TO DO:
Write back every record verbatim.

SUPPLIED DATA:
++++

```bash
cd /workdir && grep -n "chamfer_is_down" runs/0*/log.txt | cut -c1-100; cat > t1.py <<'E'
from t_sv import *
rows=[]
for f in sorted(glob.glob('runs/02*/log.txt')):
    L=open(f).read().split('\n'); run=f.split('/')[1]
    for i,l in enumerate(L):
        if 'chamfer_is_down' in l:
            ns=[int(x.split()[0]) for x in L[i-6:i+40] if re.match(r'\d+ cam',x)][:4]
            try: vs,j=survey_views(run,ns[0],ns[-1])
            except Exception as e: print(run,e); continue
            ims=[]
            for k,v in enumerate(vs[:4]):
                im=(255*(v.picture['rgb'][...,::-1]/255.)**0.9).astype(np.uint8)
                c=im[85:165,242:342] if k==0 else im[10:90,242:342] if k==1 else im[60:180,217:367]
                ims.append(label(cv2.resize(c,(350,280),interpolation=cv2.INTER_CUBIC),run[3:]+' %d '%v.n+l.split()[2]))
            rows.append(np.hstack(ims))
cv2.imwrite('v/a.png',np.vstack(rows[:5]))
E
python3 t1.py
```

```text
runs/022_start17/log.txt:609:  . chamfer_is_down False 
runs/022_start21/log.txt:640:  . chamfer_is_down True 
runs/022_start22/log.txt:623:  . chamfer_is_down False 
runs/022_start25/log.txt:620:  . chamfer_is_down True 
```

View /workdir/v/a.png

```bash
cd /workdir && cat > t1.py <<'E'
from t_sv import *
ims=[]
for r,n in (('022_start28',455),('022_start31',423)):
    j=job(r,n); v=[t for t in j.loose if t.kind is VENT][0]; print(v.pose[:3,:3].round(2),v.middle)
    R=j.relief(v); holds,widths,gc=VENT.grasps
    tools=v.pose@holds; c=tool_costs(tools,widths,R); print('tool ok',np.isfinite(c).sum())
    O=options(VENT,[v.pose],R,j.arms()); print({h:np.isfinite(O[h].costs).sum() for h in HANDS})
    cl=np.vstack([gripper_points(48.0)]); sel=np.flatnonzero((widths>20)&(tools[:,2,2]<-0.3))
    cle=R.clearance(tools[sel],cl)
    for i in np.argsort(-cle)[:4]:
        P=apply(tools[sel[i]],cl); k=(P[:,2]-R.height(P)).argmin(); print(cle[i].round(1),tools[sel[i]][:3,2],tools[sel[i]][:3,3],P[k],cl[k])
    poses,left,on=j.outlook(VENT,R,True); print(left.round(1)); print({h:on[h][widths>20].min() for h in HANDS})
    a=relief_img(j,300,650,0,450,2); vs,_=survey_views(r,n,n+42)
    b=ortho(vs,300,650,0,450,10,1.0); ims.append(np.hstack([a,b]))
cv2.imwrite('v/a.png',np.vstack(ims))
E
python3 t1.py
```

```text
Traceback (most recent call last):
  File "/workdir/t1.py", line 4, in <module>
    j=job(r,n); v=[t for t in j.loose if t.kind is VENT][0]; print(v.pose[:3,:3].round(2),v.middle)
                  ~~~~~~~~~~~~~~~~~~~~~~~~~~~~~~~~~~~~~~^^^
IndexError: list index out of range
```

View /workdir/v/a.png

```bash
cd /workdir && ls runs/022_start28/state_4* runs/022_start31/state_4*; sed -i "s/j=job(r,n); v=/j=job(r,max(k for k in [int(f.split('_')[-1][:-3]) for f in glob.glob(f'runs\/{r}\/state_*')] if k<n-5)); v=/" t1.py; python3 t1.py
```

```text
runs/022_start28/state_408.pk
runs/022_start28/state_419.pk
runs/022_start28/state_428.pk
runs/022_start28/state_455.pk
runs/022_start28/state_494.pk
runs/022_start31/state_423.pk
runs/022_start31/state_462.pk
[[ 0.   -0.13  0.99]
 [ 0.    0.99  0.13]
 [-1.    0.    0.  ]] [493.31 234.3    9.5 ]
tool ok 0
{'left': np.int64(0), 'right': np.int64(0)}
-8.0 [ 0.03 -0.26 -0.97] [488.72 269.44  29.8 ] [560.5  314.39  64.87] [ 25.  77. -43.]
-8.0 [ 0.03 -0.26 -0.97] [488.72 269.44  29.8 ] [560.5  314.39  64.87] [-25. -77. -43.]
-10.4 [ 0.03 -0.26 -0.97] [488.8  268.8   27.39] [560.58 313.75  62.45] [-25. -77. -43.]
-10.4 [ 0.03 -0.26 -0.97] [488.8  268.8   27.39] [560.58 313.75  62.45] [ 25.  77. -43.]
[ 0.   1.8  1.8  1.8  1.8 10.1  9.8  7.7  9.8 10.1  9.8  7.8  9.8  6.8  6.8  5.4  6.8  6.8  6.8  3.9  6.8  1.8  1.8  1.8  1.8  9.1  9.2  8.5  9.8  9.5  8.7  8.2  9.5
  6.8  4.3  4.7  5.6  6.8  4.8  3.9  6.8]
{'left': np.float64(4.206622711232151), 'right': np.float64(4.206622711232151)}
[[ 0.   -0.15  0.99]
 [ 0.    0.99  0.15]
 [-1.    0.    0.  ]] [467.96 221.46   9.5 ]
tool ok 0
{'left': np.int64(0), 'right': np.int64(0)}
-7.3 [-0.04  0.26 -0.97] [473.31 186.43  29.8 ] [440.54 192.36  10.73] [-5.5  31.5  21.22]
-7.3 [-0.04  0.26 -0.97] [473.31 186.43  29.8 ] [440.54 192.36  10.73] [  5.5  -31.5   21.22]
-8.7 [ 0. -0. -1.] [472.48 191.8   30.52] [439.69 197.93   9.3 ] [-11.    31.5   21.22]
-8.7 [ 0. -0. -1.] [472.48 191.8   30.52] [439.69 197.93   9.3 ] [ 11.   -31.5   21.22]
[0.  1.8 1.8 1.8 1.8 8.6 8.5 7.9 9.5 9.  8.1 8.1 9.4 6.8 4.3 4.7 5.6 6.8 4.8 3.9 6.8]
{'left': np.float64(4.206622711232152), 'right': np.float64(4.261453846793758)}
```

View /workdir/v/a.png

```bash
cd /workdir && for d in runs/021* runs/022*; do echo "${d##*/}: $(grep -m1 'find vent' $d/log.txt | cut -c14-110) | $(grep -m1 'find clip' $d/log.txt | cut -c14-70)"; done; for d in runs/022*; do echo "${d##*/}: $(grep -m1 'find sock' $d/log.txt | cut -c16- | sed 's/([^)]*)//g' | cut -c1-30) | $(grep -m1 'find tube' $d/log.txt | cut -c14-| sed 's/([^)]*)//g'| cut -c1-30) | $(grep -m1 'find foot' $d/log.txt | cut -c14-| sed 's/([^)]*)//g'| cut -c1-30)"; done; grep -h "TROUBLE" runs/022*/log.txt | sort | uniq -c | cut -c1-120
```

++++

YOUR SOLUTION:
```bash
cd /workdir && grep -n "chamfer_is_down" runs/0*/log.txt | cut -c1-100; cat > t1.py <<'E'
from t_sv import *
rows=[]
for f in sorted(glob.glob('runs/02*/log.txt')):
    L=open(f).read().split('\n'); run=f.split('/')[1]
    for i,l in enumerate(L):
        if 'chamfer_is_down' in l:
            ns=[int(x.split()[0]) for x in L[i-6:i+40] if re.match(r'\d+ cam',x)][:4]
            try: vs,j=survey_views(run,ns[0],ns[-1])
            except Exception as e: print(run,e); continue
            ims=[]
            for k,v in enumerate(vs[:4]):
                im=(255*(v.picture['rgb'][...,::-1]/255.)**0.9).astype(np.uint8)
                c=im[85:165,242:342] if k==0 else im[10:90,242:342] if k==1 else im[60:180,217:367]
                ims.append(label(cv2.resize(c,(350,280),interpolation=cv2.INTER_CUBIC),run[3:]+' %d '%v.n+l.split()[2]))
            rows.append(np.hstack(ims))
cv2.imwrite('v/a.png',np.vstack(rows[:5]))
E
python3 t1.py
```

```text
runs/022_start17/log.txt:609:  . chamfer_is_down False 
runs/022_start21/log.txt:640:  . chamfer_is_down True 
runs/022_start22/log.txt:623:  . chamfer_is_down False 
runs/022_start25/log.txt:620:  . chamfer_is_down True 
```

View /workdir/v/a.png

```bash
cd /workdir && cat > t1.py <<'E'
from t_sv import *
ims=[]
for r,n in (('022_start28',455),('022_start31',423)):
    j=job(r,n); v=[t for t in j.loose if t.kind is VENT][0]; print(v.pose[:3,:3].round(2),v.middle)
    R=j.relief(v); holds,widths,gc=VENT.grasps
    tools=v.pose@holds; c=tool_costs(tools,widths,R); print('tool ok',np.isfinite(c).sum())
    O=options(VENT,[v.pose],R,j.arms()); print({h:np.isfinite(O[h].costs).sum() for h in HANDS})
    cl=np.vstack([gripper_points(48.0)]); sel=np.flatnonzero((widths>20)&(tools[:,2,2]<-0.3))
    cle=R.clearance(tools[sel],cl)
    for i in np.argsort(-cle)[:4]:
        P=apply(tools[sel[i]],cl); k=(P[:,2]-R.height(P)).argmin(); print(cle[i].round(1),tools[sel[i]][:3,2],tools[sel[i]][:3,3],P[k],cl[k])
    poses,left,on=j.outlook(VENT,R,True); print(left.round(1)); print({h:on[h][widths>20].min() for h in HANDS})
    a=relief_img(j,300,650,0,450,2); vs,_=survey_views(r,n,n+42)
    b=ortho(vs,300,650,0,450,10,1.0); ims.append(np.hstack([a,b]))
cv2.imwrite('v/a.png',np.vstack(ims))
E
python3 t1.py
```

```text
Traceback (most recent call last):
  File "/workdir/t1.py", line 4, in <module>
    j=job(r,n); v=[t for t in j.loose if t.kind is VENT][0]; print(v.pose[:3,:3].round(2),v.middle)
                  ~~~~~~~~~~~~~~~~~~~~~~~~~~~~~~~~~~~~~~^^^
IndexError: list index out of range
```

View /workdir/v/a.png

```bash
cd /workdir && ls runs/022_start28/state_4* runs/022_start31/state_4*; sed -i "s/j=job(r,n); v=/j=job(r,max(k for k in [int(f.split('_')[-1][:-3]) for f in glob.glob(f'runs\/{r}\/state_*')] if k<n-5)); v=/" t1.py; python3 t1.py
```

```text
runs/022_start28/state_408.pk
runs/022_start28/state_419.pk
runs/022_start28/state_428.pk
runs/022_start28/state_455.pk
runs/022_start28/state_494.pk
runs/022_start31/state_423.pk
runs/022_start31/state_462.pk
[[ 0.   -0.13  0.99]
 [ 0.    0.99  0.13]
 [-1.    0.    0.  ]] [493.31 234.3    9.5 ]
tool ok 0
{'left': np.int64(0), 'right': np.int64(0)}
-8.0 [ 0.03 -0.26 -0.97] [488.72 269.44  29.8 ] [560.5  314.39  64.87] [ 25.  77. -43.]
-8.0 [ 0.03 -0.26 -0.97] [488.72 269.44  29.8 ] [560.5  314.39  64.87] [-25. -77. -43.]
-10.4 [ 0.03 -0.26 -0.97] [488.8  268.8   27.39] [560.58 313.75  62.45] [-25. -77. -43.]
-10.4 [ 0.03 -0.26 -0.97] [488.8  268.8   27.39] [560.58 313.75  62.45] [ 25.  77. -43.]
[ 0.   1.8  1.8  1.8  1.8 10.1  9.8  7.7  9.8 10.1  9.8  7.8  9.8  6.8  6.8  5.4  6.8  6.8  6.8  3.9  6.8  1.8  1.8  1.8  1.8  9.1  9.2  8.5  9.8  9.5  8.7  8.2  9.5
  6.8  4.3  4.7  5.6  6.8  4.8  3.9  6.8]
{'left': np.float64(4.206622711232151), 'right': np.float64(4.206622711232151)}
[[ 0.   -0.15  0.99]
 [ 0.    0.99  0.15]
 [-1.    0.    0.  ]] [467.96 221.46   9.5 ]
tool ok 0
{'left': np.int64(0), 'right': np.int64(0)}
-7.3 [-0.04  0.26 -0.97] [473.31 186.43  29.8 ] [440.54 192.36  10.73] [-5.5  31.5  21.22]
-7.3 [-0.04  0.26 -0.97] [473.31 186.43  29.8 ] [440.54 192.36  10.73] [  5.5  -31.5   21.22]
-8.7 [ 0. -0. -1.] [472.48 191.8   30.52] [439.69 197.93   9.3 ] [-11.    31.5   21.22]
-8.7 [ 0. -0. -1.] [472.48 191.8   30.52] [439.69 197.93   9.3 ] [ 11.   -31.5   21.22]
[0.  1.8 1.8 1.8 1.8 8.6 8.5 7.9 9.5 9.  8.1 8.1 9.4 6.8 4.3 4.7 5.6 6.8 4.8 3.9 6.8]
{'left': np.float64(4.206622711232152), 'right': np.float64(4.261453846793758)}
```

View /workdir/v/a.png

```bash
cd /workdir && for d in runs/021* runs/022*; do echo "${d##*/}: $(grep -m1 'find vent' $d/log.txt | cut -c14-110) | $(grep -m1 'find clip' $d/log.txt | cut -c14-70)"; done; for d in runs/022*; do echo "${d##*/}: $(grep -m1 'find sock' $d/log.txt | cut -c16- | sed 's/([^)]*)//g' | cut -c1-30) | $(grep -m1 'find tube' $d/log.txt | cut -c14-| sed 's/([^)]*)//g'| cut -c1-30) | $(grep -m1 'find foot' $d/log.txt | cut -c14-| sed 's/([^)]*)//g'| cut -c1-30)"; done; grep -h "TROUBLE" runs/022*/log.txt | sort | uniq -c | cut -c1-120
```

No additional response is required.